Cupped Wings: The Swamp Goose Lottery
Hit the jackpot once and you’ll be hooked for life
Hit the jackpot once and you’ll be hooked for life
My buddy Five Bucks knows what it’s like to get hit by lightning twice. The first time was with a $5 lotto ticket that won him enough green for a spanking new Toyota pickup and one of the coolest nicknames on the planet. A few years later, his $20 scratch-off ticket spat out a cool million. Can you believe that? And while Five Bucks is lucky, he’s not dumb. After taxes there was enough to pick up some rental property that will pay him a sweet penny for the rest of his life. It’s stories like the incredible tale of Five Bucks that make me drag my butt out of bed at zero dark thirty on September mornings to chase another kind of gambler’s dream: swamp geese during the resident season.

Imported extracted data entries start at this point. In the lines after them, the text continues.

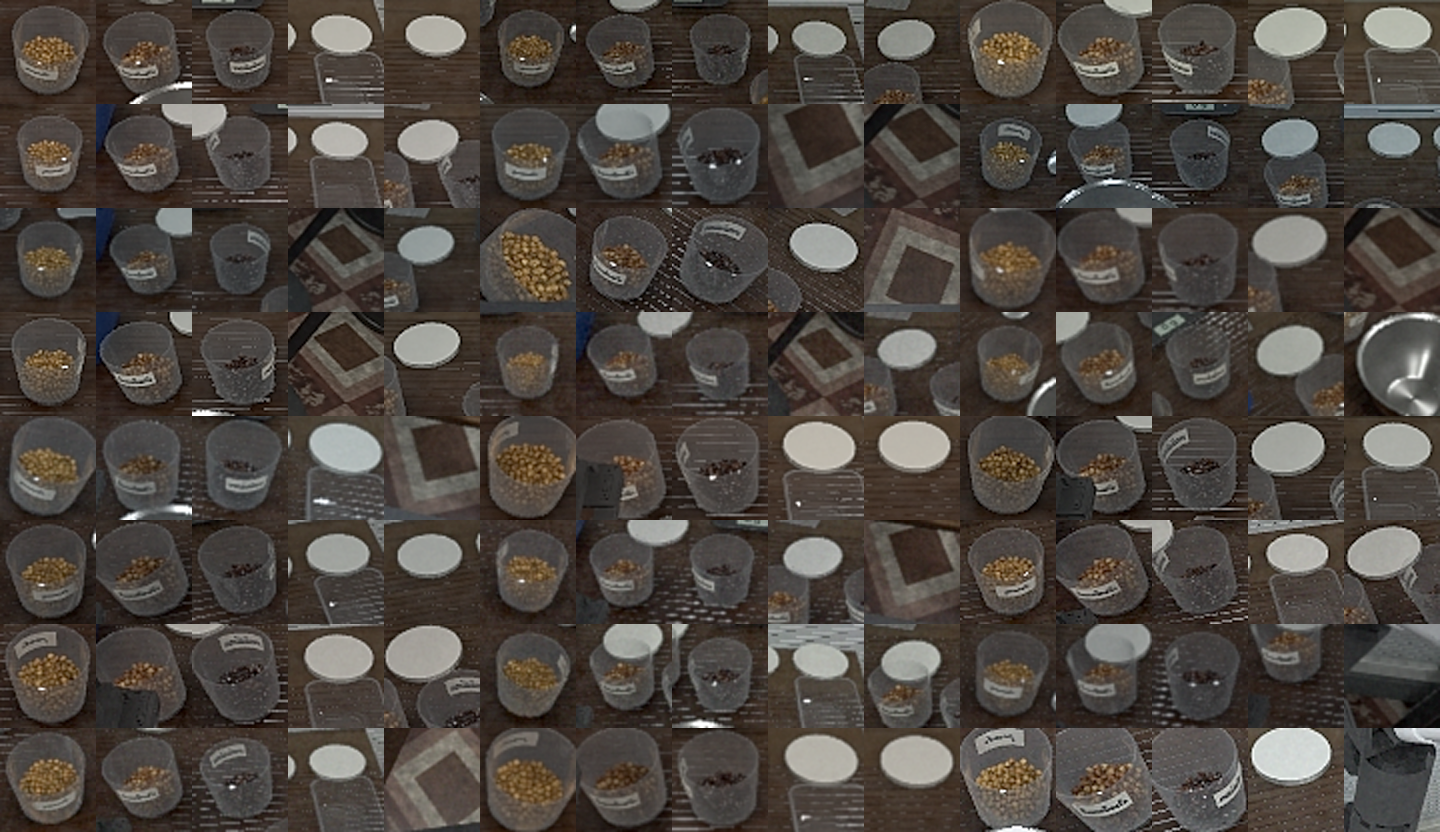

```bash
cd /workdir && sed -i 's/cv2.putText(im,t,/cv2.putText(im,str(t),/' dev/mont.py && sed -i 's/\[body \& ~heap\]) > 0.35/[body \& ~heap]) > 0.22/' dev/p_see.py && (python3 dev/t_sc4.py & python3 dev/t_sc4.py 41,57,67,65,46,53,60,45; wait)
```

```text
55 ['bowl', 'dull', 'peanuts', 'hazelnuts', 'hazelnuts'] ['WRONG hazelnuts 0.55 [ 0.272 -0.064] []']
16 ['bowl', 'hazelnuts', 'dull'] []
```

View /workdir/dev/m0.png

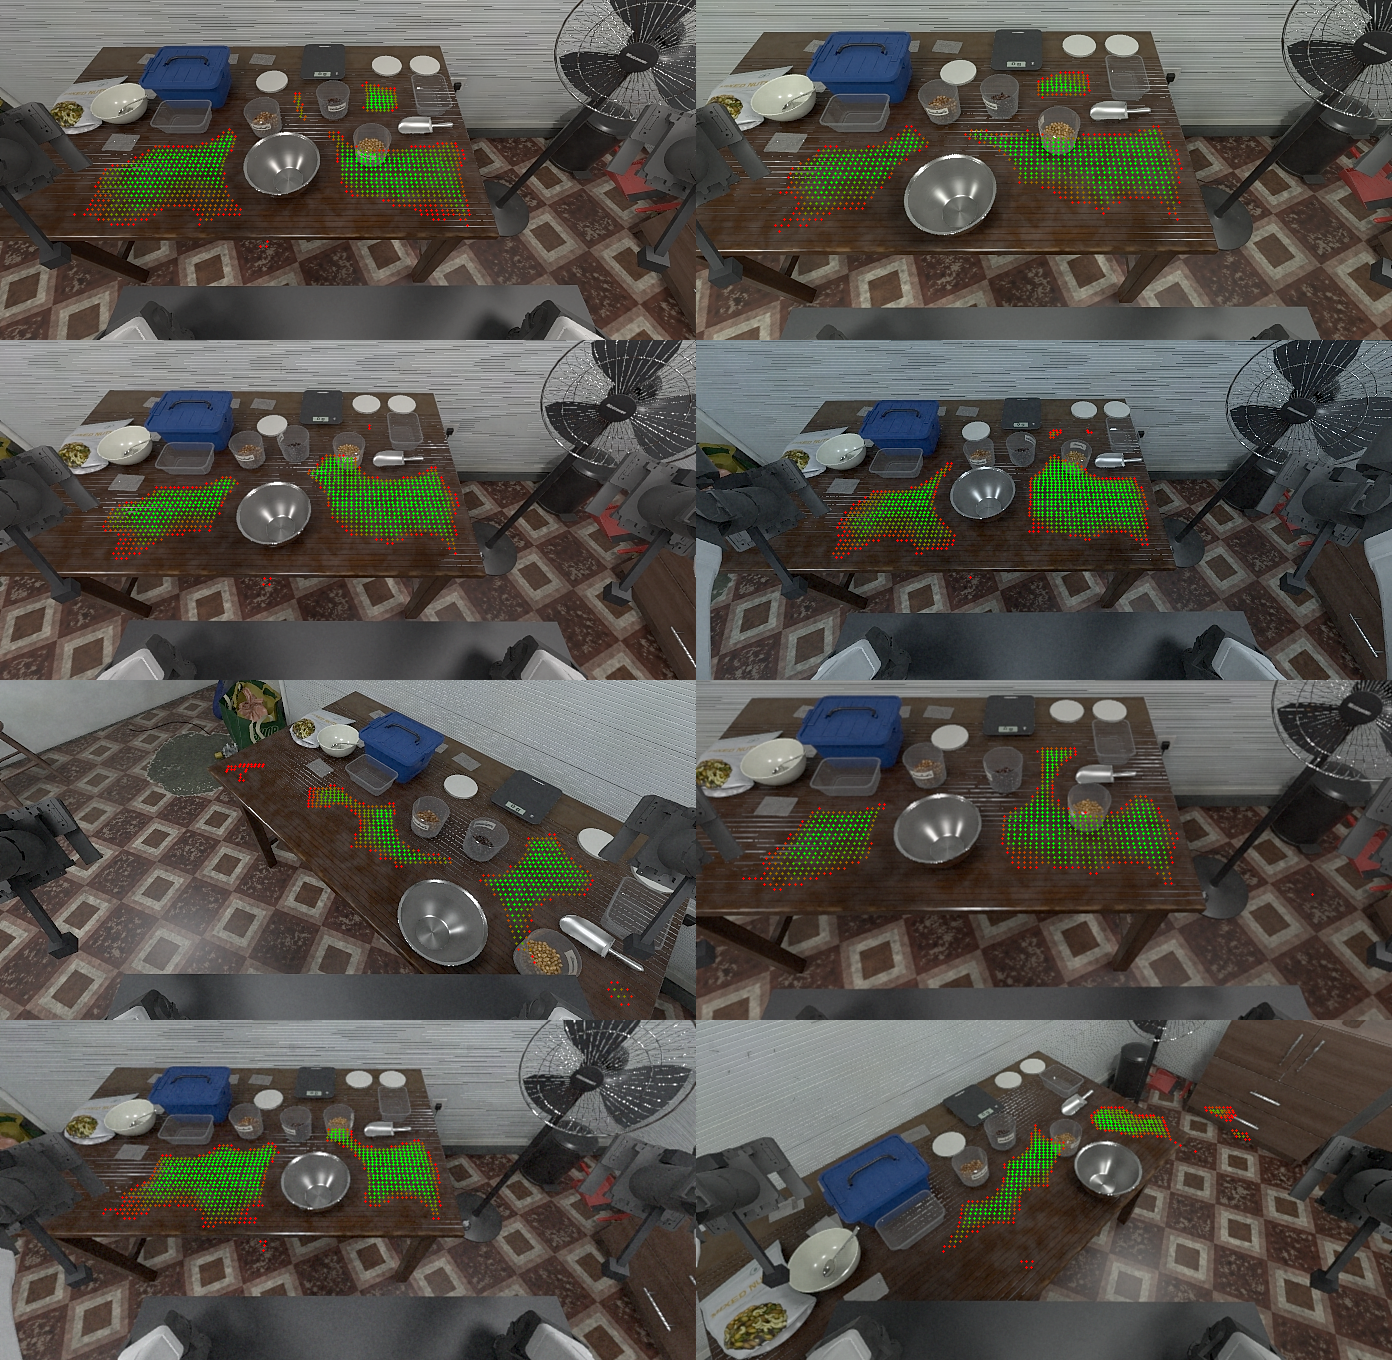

Cash 5. Pick 3. Powerball. Mega Millions. That’s what I’m after this time of year. The big payout. Taking a chance. Hedging my bets with yet another new camouflage scheme and rolling the 12-gauge dice. That’s what hunting swamp geese during the resident season feels like, at least in the swamp where I hunt.
It’s a monster of a swamp, and it’s a goose roost, which presents its challenges. We know we’re going to bust birds off the roost when we paddle to the middle of it in the dark, but the swamp is so large that not all of the birds vamoose. It’s also a loafing spot during the day, so birds are just as likely to drift in at ten o’clock in the morning as they are at two o’clock in the afternoon or all at once at noon or never at all, not a single bird. Honestly, after 15 years of hunting these swamp geese, I don’t know if they even know what they’re going to do when they lift off the swamp each morning.
So it’s a gamble. And like playing the lotto, the wins come in little dribs and drabs. Just enough jingle in your pocket to keep buying the tickets. Just enough birds to keep me returning to the swamp, even after those days when I tell myself that I’m done with it and never coming back. Because I know I could always hit the jackpot, Five Bucks style.
Of course, most of the time it’s a losing hand. Resident Canada geese are some of the wariest creatures on the planet. Think about this: If you walked into your kitchen, in the home where you have lived for years, and a sliver of jalapeño pepper, say, had fallen to the floor and gotten smooshed under the corner cabinet—how long would it take for your eyes to catch it? Five seconds? Two seconds? Almost instantly? I’d guess that you’d see it pretty quickly, because it’s out of place in a place you know well enough to maneuver to the snack drawer in the dark of night.
That’s what it’s like hunting resident geese. These birds live here year-round. They know every muskrat trail in the duckweed, every lump and bump on every log. We switch it up constantly. Use a blind, ditch the blind. Stand in front of a tree, behind a tree. Dark bottomland camo, green camo. Arrive in the dark, arrive after first light. No matter what we do, we’re still just jalapeños on a white tile floor. For now.
The best goose hunt we ever had in the swamp was one of the best hunts I’ve ever had anywhere. The morning forecast was for heavy fog. Jack and I could barely see off the bow of the canoe when we pushed it into the swamp and were immediately met with a few querulous goose barks in the mist. We paddled to our favorite trio of cypress trees and set out a ragged half circle of decoys in open water.
“If they come,” I told Jack, “they will be in your face. It’s like you’re shooting a rifle at these birds, not a shotgun. Put one down, then find another.”
They came that morning, and Canada geese coming through the fog is enough to make my heart pump blood out of my skin’s pores. Muffled, rhythmic clucks fell from the fog as the birds kept track of each other on their descent, with querying ha-runks to triangulate toward any birds on the water. Their shapes materialized like something out of a Tolkien dream—dragons in the air. The guns went off and confusion blanketed the swamp. And then they came again . . . and again.
We took 10 that morning, a two-man limit so heavy that we had to make two trips in the canoe. It was one of the most memorable waterfowl hunts of my life and, to be honest, one of the worst things that could have happened. Ever since, I’ve been chasing that 10-goose lotto ticket like a man possessed. I’ve lost a lot of sleep on September mornings, hauling canoes, hoisting decoys, hoping that lightning would strike twice in our swamp. But the goose gods own this casino. The payouts are still meager—a goose here, three there, not a thing for three trips in a row.
But I’m hooked now. I know I can win, so I know I’m gonna win again. Even on the sunny, still mornings, I might be down there in the cheap seats with a fistful of $1 and $2 triple-play scratch-off cards. The odds lined up once before. My time’s coming.
And this year I’m going in big. I think I’ve figured out their game, and I’ve got the secret sauce: ghillie blankets. Those swamp donkeys aren’t going to know what hit them. I’ve figured out their roulette table, you just watch. This year I’m gonna make Five Bucks proud if it’s the last thing I do.